己龍 2019年3月にシングル「閃光」
発売&新たな“巡業”開催を発表

通算6枚目となるアルバム『転生輪廻』を手に行った単独巡業『転生輪廻』も、12月21日(金)のTOKYO DOME CITY HALLで千秋楽公演を迎えた。活動も12年目へ突入。この日の公演の中、己龍から新たな報せが届けられた。

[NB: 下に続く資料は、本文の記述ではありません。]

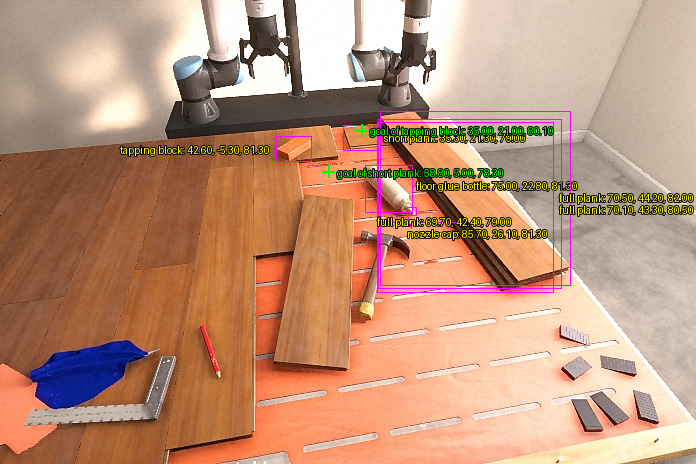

目にも眩しい華やかなヴィジュアル姿を公開した己龍が伝えた最新情報。一つ目が、2019年3月20日(水)に通算20枚目のシングル『閃光』を4-TYPE発売すること。『閃光』は、2019年の己龍がやりたいことを徹底してやり尽くすことを最初に提示した作品になる。「やりたいことをやり尽くしたほうが楽しくない? と問いかけている」とも、参輝は語っていた。曲調も、華やかで雅な要素を強く押し出した歌物色の強い表情になりそうだ。
二つ目が、『閃光』を手にした新たな単独巡業『光芒一閃』を9本10公演行うこと。千秋楽は、5月6日にZEPP TOKYOで行われる。最近は長大な巡業ではなく、濃縮した形での公演が増えている。そこにどんな意味や想いがあるのかは、己龍の行動を追いかけてゆく中で見えてくるはずだ。メンバー全員が、生涯、己龍を背負い続ける意思を持って活動をしているように、そこは我々も長い視点で観ていくべきところ。
ここからは、上記の情報も告知した12月21日(金)TOKYO DOME CITY HALLで行われた千秋楽公演「転生輪廻」の模様をお伝えしよう。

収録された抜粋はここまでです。